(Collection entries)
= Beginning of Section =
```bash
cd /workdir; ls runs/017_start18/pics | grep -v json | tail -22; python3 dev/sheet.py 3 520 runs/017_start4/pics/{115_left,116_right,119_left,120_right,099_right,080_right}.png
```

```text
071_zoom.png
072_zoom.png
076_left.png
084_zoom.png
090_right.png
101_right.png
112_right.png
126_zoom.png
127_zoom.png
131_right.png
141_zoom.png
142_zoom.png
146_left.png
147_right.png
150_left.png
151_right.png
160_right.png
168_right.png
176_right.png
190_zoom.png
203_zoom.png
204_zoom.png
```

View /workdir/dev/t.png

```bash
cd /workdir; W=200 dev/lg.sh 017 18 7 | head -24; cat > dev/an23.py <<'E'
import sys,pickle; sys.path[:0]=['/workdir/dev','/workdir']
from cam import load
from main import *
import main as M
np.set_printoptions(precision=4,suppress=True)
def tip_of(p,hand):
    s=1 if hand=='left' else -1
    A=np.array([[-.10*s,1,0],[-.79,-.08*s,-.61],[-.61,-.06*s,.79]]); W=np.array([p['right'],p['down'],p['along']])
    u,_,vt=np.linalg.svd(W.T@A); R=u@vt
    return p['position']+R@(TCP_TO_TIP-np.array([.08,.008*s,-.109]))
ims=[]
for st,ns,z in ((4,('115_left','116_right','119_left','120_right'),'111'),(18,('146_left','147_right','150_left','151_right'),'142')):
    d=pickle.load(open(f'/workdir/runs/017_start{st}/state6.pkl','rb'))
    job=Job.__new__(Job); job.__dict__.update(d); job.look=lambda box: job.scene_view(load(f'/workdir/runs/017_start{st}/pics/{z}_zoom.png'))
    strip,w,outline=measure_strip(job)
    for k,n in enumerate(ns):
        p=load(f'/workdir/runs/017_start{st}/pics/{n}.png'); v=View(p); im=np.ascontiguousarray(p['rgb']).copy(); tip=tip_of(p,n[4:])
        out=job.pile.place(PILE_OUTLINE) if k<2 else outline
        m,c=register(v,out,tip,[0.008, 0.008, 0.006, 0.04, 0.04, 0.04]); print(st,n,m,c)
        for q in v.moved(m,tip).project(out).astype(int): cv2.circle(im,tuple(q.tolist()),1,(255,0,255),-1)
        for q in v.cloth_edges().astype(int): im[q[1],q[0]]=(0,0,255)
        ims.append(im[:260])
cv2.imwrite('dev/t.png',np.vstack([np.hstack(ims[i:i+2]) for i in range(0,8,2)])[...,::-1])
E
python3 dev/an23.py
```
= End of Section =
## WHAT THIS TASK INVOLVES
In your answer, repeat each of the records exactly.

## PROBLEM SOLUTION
```bash
cd /workdir; ls runs/017_start18/pics | grep -v json | tail -22; python3 dev/sheet.py 3 520 runs/017_start4/pics/{115_left,116_right,119_left,120_right,099_right,080_right}.png
```

```text
071_zoom.png
072_zoom.png
076_left.png
084_zoom.png
090_right.png
101_right.png
112_right.png
126_zoom.png
127_zoom.png
131_right.png
141_zoom.png
142_zoom.png
146_left.png
147_right.png
150_left.png
151_right.png
160_right.png
168_right.png
176_right.png
190_zoom.png
203_zoom.png
204_zoom.png
```

View /workdir/dev/t.png

```bash
cd /workdir; W=200 dev/lg.sh 017 18 7 | head -24; cat > dev/an23.py <<'E'
import sys,pickle; sys.path[:0]=['/workdir/dev','/workdir']
from cam import load
from main import *
import main as M
np.set_printoptions(precision=4,suppress=True)
def tip_of(p,hand):
    s=1 if hand=='left' else -1
    A=np.array([[-.10*s,1,0],[-.79,-.08*s,-.61],[-.61,-.06*s,.79]]); W=np.array([p['right'],p['down'],p['along']])
    u,_,vt=np.linalg.svd(W.T@A); R=u@vt
    return p['position']+R@(TCP_TO_TIP-np.array([.08,.008*s,-.109]))
ims=[]
for st,ns,z in ((4,('115_left','116_right','119_left','120_right'),'111'),(18,('146_left','147_right','150_left','151_right'),'142')):
    d=pickle.load(open(f'/workdir/runs/017_start{st}/state6.pkl','rb'))
    job=Job.__new__(Job); job.__dict__.update(d); job.look=lambda box: job.scene_view(load(f'/workdir/runs/017_start{st}/pics/{z}_zoom.png'))
    strip,w,outline=measure_strip(job)
    for k,n in enumerate(ns):
        p=load(f'/workdir/runs/017_start{st}/pics/{n}.png'); v=View(p); im=np.ascontiguousarray(p['rgb']).copy(); tip=tip_of(p,n[4:])
        out=job.pile.place(PILE_OUTLINE) if k<2 else outline
        m,c=register(v,out,tip,[0.008, 0.008, 0.006, 0.04, 0.04, 0.04]); print(st,n,m,c)
        for q in v.moved(m,tip).project(out).astype(int): cv2.circle(im,tuple(q.tolist()),1,(255,0,255),-1)
        for q in v.cloth_edges().astype(int): im[q[1],q[0]]=(0,0,255)
        ims.append(im[:260])
cv2.imwrite('dev/t.png',np.vstack([np.hstack(ims[i:i+2]) for i in range(0,8,2)])[...,::-1])
E
python3 dev/an23.py
```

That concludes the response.